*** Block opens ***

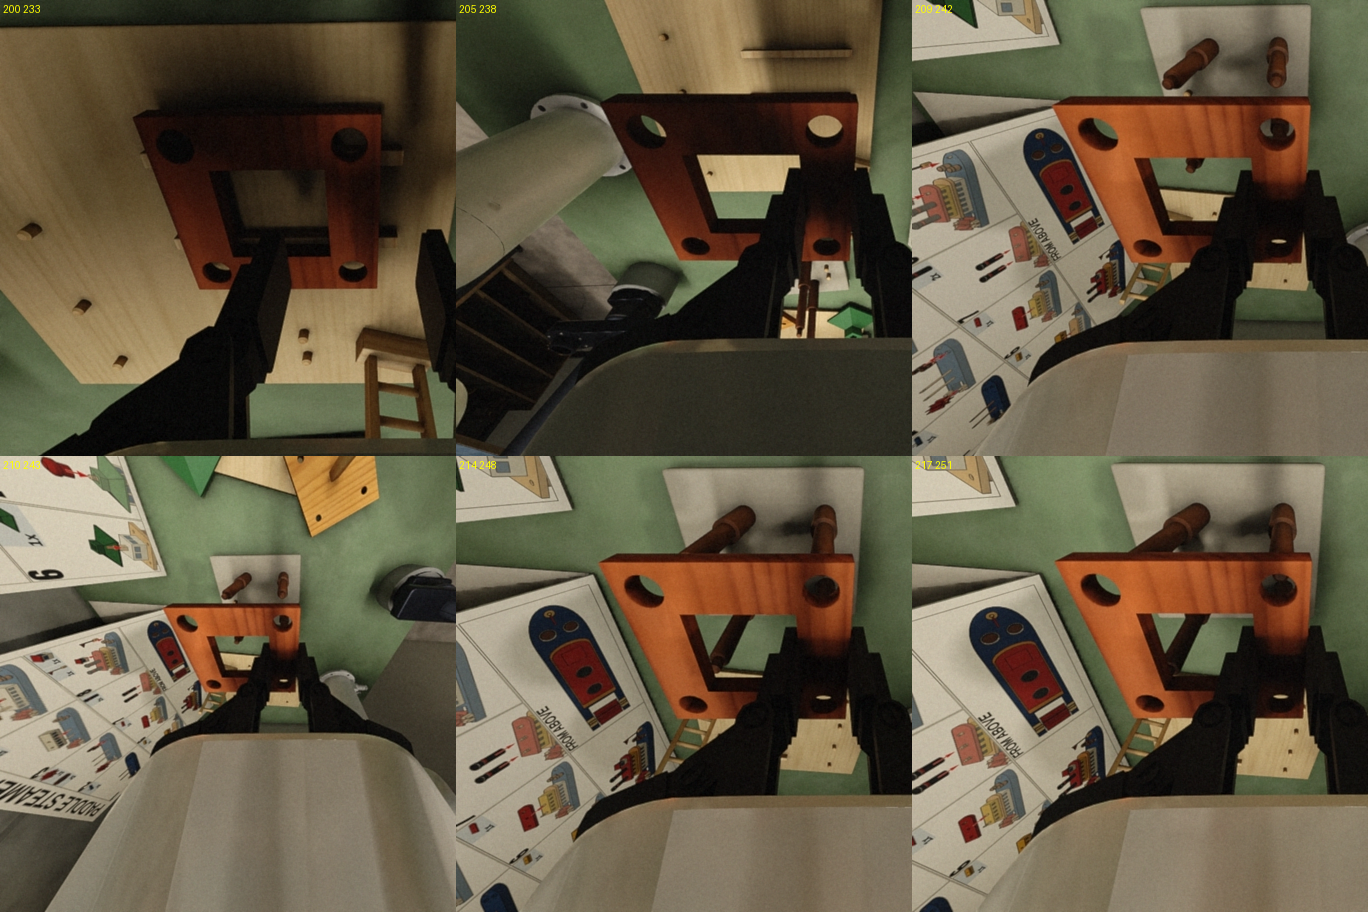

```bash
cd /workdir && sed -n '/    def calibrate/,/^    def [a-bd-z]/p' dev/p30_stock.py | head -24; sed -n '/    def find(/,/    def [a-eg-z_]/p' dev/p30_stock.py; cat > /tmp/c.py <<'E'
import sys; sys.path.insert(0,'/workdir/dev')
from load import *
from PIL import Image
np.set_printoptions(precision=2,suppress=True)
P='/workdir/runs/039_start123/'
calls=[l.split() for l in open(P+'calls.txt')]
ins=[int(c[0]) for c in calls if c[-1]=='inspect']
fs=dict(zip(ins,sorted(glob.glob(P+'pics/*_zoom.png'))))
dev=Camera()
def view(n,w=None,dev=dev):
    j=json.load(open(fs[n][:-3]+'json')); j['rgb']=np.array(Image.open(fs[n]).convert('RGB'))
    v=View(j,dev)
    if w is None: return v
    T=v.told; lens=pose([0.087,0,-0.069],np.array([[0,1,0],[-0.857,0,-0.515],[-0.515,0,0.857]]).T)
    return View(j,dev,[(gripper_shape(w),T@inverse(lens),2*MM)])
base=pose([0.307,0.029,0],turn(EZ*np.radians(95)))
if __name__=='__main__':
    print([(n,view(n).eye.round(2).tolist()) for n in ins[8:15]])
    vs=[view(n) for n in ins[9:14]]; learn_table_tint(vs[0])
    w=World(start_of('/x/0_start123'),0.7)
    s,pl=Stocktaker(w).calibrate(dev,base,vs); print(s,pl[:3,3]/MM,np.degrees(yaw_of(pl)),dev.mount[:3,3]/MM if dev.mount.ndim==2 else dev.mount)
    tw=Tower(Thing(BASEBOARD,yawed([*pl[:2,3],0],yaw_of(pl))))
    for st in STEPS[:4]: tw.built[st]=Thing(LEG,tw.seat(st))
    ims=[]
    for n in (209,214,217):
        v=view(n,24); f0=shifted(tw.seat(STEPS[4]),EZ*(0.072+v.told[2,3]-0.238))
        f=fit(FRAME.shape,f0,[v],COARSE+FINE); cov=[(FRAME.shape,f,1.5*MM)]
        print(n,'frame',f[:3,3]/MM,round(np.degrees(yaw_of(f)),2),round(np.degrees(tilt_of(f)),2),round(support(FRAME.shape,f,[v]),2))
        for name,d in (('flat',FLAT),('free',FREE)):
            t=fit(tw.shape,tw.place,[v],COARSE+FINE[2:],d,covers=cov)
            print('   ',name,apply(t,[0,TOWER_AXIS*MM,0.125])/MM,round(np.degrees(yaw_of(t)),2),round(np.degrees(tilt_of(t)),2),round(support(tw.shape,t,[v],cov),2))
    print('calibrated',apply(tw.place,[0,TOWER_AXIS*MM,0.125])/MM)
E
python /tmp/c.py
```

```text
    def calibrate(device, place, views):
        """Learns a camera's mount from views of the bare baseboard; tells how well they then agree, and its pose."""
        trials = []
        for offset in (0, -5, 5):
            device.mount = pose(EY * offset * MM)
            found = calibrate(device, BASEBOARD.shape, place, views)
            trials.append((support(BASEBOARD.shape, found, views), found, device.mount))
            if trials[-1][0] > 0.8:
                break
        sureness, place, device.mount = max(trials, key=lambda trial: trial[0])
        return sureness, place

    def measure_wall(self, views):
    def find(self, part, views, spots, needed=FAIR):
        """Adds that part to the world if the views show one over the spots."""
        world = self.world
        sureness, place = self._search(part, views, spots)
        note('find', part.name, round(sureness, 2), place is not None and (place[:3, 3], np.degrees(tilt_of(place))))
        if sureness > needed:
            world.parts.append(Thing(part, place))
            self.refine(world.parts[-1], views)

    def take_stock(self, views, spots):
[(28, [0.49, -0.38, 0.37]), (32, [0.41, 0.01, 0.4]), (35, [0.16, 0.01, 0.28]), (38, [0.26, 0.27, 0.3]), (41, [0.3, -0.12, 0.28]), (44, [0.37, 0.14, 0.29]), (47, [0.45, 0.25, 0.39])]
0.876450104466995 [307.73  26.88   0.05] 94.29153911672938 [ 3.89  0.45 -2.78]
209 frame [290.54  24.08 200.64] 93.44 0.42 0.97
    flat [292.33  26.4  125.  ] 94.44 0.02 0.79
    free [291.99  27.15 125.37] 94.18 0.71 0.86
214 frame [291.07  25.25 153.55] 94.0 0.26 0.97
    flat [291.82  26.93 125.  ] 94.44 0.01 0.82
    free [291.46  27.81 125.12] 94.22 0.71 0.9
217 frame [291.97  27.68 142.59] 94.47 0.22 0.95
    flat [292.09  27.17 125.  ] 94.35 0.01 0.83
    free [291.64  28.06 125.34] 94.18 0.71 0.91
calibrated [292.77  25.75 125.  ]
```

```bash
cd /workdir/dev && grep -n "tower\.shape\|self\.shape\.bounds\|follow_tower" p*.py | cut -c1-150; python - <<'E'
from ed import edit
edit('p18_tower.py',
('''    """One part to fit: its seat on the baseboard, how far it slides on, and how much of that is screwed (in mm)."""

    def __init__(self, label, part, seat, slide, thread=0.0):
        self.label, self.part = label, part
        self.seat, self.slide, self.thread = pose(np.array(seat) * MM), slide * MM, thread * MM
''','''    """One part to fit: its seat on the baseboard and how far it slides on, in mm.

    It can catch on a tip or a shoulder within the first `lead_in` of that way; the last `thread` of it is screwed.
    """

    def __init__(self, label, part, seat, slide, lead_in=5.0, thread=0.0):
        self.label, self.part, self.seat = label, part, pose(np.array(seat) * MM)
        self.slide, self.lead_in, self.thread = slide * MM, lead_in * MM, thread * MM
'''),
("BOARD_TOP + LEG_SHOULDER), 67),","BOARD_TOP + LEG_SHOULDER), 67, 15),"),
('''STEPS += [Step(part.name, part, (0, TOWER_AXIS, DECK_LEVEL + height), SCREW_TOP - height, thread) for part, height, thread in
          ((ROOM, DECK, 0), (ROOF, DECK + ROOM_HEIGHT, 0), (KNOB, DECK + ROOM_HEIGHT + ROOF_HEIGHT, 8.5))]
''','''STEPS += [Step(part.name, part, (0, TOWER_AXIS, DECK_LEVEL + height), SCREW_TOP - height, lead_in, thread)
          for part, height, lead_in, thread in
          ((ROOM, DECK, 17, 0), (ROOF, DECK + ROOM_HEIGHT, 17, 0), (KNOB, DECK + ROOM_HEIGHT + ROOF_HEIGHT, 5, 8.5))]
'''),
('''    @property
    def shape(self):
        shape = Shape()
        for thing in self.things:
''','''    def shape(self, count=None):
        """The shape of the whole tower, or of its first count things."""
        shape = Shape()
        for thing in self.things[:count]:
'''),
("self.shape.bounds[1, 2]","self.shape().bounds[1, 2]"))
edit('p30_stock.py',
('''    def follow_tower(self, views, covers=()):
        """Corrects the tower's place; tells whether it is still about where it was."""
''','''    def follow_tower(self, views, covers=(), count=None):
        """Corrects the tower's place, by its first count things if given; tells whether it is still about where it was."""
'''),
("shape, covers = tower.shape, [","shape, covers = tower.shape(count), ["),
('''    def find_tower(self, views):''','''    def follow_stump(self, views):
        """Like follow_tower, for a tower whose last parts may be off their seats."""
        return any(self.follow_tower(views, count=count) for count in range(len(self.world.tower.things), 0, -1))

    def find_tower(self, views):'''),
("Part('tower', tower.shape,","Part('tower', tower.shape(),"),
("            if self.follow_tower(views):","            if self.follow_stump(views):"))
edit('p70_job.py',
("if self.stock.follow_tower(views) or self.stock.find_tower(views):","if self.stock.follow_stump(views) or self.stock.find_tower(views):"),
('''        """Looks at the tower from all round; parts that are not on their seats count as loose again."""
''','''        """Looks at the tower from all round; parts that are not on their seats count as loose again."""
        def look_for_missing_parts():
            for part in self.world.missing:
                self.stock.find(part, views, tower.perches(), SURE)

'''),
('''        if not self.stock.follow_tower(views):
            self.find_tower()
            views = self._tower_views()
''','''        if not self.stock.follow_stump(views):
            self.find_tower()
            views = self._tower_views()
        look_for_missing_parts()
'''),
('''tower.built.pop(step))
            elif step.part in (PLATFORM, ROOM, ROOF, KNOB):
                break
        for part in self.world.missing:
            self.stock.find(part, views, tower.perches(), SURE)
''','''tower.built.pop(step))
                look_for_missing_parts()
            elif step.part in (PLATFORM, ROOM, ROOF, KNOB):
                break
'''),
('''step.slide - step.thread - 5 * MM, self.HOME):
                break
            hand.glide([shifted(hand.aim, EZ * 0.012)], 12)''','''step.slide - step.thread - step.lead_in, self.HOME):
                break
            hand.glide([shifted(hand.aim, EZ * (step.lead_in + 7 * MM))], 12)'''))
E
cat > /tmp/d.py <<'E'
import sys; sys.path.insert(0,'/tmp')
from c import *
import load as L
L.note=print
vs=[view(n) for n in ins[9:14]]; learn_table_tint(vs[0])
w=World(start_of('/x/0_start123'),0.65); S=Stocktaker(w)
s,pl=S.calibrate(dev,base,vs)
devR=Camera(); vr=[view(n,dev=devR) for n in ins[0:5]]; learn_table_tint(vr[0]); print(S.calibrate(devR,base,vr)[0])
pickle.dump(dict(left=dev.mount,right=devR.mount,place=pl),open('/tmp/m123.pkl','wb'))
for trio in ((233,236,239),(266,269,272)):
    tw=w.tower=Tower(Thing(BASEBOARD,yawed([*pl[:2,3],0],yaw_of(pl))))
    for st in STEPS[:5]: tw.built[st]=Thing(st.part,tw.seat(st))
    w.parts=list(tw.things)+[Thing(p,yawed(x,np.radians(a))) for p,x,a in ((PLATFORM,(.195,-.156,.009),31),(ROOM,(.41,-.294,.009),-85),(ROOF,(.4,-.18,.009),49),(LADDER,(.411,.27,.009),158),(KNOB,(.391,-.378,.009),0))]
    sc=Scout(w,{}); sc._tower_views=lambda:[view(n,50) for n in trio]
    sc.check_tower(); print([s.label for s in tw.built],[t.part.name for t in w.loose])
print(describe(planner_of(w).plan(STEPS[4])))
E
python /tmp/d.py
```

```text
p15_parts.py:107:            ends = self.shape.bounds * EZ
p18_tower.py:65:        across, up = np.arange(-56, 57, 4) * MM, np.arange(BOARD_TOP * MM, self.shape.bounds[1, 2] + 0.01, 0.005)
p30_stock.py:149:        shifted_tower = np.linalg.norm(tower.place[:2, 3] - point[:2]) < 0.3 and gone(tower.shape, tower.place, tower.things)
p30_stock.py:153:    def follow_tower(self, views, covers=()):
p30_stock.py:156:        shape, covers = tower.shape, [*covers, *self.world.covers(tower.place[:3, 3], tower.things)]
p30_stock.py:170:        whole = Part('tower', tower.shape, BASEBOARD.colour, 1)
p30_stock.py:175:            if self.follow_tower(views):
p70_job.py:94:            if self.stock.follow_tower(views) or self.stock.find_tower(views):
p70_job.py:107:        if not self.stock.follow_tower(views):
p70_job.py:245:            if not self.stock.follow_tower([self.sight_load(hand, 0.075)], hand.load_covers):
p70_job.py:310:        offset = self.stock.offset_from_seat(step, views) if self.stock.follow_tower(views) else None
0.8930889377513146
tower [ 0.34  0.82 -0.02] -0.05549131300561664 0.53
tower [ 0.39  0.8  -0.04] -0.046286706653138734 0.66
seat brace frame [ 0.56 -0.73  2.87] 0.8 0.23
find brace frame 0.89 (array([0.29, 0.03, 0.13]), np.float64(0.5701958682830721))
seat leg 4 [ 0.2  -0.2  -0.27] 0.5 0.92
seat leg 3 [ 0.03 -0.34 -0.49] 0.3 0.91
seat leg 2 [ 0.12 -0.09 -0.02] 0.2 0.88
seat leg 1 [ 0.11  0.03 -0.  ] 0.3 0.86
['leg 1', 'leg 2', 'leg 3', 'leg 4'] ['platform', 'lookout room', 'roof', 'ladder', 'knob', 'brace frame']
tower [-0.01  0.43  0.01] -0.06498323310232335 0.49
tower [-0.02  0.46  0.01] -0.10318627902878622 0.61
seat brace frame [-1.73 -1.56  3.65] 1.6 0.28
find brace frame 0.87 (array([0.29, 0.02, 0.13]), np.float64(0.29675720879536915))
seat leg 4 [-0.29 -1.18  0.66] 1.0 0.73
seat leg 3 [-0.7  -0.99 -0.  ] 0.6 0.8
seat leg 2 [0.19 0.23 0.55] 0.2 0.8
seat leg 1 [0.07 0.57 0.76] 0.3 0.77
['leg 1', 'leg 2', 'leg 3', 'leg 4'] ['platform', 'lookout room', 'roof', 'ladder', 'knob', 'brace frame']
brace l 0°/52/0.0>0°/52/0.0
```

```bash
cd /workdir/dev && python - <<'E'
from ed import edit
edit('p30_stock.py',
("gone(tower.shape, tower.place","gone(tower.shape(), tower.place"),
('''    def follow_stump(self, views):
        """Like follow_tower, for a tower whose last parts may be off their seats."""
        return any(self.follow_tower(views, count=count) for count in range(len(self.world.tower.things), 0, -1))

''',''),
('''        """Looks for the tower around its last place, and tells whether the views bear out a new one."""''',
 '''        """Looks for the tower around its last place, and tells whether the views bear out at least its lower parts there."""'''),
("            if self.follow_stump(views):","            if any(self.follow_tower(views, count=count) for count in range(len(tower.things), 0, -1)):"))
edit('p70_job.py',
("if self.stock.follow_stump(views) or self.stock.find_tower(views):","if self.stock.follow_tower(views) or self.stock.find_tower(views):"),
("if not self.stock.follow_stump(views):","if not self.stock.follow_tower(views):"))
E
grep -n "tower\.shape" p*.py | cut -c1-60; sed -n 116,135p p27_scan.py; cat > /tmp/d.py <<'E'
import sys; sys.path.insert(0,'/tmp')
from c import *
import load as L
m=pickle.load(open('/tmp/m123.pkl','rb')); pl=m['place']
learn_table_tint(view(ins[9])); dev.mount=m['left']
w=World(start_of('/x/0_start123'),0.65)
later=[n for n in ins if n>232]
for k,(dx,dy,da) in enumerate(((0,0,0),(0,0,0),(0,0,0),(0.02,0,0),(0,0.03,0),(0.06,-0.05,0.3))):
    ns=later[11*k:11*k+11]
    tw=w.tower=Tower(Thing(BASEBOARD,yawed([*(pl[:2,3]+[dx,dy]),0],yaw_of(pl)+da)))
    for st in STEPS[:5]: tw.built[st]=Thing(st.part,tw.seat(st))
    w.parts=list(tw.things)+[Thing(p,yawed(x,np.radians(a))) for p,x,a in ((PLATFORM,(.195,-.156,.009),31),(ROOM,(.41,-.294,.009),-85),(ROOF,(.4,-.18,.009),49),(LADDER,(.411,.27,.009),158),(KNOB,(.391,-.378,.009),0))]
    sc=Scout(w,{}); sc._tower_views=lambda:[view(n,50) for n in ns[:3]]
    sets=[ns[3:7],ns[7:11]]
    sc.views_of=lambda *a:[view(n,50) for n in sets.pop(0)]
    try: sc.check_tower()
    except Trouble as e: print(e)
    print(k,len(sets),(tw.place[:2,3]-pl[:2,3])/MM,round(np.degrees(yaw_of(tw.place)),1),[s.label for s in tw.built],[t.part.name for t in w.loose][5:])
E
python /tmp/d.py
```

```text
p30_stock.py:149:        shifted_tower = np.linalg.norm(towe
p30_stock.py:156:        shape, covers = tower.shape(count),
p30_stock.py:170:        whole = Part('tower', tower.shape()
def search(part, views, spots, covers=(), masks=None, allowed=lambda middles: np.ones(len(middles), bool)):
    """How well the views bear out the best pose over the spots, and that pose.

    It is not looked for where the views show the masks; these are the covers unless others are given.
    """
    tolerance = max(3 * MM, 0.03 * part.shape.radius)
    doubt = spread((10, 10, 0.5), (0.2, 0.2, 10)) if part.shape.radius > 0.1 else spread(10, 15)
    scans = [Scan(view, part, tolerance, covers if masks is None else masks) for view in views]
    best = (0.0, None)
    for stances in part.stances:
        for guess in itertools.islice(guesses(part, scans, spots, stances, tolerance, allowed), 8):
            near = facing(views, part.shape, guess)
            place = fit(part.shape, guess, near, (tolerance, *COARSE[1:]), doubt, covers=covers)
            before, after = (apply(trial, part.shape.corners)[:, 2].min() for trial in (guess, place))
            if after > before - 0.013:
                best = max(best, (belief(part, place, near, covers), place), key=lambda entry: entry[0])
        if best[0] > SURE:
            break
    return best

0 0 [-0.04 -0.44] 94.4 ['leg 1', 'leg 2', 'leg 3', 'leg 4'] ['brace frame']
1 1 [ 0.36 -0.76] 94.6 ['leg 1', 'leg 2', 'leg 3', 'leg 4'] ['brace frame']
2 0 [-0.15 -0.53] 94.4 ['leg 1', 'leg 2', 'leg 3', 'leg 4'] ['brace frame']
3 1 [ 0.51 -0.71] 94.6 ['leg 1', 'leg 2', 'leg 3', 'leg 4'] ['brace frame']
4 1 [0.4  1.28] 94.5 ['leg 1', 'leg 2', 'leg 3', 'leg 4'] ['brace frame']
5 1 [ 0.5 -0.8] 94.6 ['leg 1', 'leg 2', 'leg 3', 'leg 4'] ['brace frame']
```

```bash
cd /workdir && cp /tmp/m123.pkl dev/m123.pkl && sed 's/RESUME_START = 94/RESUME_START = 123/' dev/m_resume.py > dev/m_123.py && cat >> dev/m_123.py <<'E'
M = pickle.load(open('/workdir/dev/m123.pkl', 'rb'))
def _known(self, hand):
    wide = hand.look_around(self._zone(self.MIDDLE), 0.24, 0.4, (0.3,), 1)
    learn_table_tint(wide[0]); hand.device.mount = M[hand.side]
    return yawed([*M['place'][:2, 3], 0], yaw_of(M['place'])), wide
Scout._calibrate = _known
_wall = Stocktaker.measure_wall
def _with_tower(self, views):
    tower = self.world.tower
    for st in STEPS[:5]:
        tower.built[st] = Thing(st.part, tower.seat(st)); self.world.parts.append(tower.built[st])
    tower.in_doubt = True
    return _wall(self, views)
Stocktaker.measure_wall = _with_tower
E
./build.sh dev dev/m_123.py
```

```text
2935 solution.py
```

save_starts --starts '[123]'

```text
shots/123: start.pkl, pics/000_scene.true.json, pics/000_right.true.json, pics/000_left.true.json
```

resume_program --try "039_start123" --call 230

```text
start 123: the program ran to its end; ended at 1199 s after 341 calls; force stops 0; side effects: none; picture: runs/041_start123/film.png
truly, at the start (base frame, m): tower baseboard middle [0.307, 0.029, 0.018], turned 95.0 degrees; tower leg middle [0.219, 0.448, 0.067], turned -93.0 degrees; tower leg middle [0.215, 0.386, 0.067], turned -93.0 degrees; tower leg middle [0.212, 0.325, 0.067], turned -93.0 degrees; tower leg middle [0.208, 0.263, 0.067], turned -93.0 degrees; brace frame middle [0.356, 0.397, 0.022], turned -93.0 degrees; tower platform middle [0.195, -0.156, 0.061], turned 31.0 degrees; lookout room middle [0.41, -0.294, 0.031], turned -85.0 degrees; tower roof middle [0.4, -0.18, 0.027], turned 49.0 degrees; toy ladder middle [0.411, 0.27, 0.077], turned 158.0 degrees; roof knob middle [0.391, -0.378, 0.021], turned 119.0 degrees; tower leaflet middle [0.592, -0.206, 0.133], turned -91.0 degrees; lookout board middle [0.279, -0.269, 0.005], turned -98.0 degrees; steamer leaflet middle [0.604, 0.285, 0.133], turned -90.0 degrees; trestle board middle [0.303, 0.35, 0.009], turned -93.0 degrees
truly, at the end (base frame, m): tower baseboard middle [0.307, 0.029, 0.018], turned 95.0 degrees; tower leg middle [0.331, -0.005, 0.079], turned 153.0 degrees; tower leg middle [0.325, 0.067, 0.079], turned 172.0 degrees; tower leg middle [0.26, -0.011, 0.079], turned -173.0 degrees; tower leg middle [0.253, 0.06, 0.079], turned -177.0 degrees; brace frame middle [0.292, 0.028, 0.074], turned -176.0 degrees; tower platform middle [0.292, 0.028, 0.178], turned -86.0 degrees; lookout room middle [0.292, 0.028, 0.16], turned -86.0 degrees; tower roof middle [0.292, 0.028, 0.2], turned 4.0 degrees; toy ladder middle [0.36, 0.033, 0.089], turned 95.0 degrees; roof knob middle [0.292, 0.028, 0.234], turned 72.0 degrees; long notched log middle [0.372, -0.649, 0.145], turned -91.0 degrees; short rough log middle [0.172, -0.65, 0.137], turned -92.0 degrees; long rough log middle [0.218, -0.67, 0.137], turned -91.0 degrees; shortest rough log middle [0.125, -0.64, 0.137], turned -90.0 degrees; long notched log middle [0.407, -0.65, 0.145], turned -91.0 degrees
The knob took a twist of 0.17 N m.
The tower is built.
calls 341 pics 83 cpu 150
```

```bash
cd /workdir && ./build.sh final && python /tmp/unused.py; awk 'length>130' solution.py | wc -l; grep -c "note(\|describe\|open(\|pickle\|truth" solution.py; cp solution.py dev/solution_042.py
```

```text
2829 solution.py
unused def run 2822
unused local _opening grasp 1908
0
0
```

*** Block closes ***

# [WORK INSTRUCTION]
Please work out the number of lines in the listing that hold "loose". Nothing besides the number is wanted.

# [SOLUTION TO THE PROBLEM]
4